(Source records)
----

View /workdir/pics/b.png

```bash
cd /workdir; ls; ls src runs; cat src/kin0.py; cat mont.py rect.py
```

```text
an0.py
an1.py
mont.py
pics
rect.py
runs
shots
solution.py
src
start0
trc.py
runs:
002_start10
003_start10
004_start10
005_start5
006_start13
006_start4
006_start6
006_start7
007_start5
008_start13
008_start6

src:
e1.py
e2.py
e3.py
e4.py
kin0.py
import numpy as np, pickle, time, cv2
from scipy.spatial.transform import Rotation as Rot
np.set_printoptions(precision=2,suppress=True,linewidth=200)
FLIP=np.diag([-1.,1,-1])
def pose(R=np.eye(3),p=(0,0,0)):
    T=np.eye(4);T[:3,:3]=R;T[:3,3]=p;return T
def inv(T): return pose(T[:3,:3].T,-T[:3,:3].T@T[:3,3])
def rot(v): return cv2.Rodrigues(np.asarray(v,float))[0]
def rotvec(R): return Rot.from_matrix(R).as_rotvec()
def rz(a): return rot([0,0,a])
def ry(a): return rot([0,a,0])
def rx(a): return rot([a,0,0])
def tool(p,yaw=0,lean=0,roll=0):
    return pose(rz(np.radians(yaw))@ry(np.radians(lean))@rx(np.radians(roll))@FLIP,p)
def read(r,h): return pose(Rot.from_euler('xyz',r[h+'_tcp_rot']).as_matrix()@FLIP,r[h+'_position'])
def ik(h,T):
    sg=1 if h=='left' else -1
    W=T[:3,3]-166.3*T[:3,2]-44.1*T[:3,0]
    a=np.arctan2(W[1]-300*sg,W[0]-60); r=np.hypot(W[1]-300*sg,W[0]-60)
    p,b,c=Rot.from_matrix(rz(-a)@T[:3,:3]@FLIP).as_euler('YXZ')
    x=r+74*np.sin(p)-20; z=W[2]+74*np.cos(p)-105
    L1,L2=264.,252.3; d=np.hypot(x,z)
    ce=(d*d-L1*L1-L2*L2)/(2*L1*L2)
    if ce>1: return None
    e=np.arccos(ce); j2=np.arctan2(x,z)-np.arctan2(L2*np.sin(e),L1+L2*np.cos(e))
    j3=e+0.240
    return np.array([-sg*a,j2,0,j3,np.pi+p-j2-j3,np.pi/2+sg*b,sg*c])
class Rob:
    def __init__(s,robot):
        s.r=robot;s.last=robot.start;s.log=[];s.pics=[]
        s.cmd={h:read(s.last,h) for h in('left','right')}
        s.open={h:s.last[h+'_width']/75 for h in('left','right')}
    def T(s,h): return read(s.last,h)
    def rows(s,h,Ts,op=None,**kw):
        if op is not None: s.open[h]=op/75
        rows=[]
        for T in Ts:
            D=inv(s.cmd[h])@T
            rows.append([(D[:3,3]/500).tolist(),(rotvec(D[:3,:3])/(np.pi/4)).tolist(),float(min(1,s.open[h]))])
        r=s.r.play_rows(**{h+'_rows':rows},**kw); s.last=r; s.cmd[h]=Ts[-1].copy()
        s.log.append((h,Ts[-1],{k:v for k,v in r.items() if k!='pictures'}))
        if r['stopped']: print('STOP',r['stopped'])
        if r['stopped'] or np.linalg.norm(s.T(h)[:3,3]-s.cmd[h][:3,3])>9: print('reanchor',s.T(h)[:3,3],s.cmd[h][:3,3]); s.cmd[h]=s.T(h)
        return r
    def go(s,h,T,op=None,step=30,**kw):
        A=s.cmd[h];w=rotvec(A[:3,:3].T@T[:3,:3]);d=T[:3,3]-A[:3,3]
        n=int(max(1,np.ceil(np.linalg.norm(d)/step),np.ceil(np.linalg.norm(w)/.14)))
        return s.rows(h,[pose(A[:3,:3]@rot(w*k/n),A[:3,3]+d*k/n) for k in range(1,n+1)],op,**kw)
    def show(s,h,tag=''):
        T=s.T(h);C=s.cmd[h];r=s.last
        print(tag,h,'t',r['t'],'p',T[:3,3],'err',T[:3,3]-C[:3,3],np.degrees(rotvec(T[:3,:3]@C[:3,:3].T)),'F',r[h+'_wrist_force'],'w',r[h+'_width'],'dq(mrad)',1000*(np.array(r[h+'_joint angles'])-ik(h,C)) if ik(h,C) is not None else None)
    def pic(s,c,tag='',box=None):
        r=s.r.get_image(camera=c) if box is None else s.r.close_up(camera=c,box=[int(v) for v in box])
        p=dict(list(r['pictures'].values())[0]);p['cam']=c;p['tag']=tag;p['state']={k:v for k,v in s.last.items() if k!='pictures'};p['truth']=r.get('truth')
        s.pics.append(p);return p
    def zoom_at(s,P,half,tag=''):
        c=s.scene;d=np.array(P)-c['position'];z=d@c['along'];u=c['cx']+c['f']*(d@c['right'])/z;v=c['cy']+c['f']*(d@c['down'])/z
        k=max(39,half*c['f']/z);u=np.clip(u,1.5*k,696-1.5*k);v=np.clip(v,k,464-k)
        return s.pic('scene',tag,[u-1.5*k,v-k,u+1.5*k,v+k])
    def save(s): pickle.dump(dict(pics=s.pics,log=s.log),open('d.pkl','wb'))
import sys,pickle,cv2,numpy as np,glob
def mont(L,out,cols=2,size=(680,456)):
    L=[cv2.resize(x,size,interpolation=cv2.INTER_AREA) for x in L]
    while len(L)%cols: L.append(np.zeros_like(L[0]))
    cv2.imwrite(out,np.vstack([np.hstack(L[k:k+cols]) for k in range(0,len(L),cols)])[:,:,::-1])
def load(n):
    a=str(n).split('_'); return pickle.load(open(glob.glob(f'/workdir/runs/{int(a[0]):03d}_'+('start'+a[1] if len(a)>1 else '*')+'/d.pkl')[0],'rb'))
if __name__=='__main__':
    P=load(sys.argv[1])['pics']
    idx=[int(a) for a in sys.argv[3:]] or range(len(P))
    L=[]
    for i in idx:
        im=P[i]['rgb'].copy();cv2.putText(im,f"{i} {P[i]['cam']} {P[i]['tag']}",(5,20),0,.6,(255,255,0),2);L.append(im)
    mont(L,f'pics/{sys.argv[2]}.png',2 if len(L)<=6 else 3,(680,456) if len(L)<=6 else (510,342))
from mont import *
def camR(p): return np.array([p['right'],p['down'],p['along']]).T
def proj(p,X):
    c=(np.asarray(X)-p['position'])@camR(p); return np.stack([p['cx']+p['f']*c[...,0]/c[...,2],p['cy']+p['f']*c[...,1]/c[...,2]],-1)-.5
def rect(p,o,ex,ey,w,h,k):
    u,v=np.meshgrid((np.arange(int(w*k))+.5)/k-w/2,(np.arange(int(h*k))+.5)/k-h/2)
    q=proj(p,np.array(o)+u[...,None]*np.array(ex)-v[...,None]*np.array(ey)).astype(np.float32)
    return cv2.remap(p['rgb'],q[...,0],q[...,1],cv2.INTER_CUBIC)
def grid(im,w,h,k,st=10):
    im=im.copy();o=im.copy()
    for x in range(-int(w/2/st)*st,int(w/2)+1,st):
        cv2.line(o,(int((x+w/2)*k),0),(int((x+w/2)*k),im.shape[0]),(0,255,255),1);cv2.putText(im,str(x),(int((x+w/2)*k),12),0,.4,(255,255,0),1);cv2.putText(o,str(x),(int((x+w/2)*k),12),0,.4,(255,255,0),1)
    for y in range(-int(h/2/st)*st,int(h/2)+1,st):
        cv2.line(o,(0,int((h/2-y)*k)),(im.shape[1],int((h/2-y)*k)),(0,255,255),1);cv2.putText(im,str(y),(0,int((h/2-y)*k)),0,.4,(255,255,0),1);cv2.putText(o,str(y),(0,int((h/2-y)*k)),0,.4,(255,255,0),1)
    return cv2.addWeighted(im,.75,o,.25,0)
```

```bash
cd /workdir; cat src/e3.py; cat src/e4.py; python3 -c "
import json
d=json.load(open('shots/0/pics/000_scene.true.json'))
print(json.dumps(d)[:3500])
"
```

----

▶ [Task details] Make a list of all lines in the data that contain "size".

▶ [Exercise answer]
def mont(L,out,cols=2,size=(680,456)):
    L=[cv2.resize(x,size,interpolation=cv2.INTER_AREA) for x in L]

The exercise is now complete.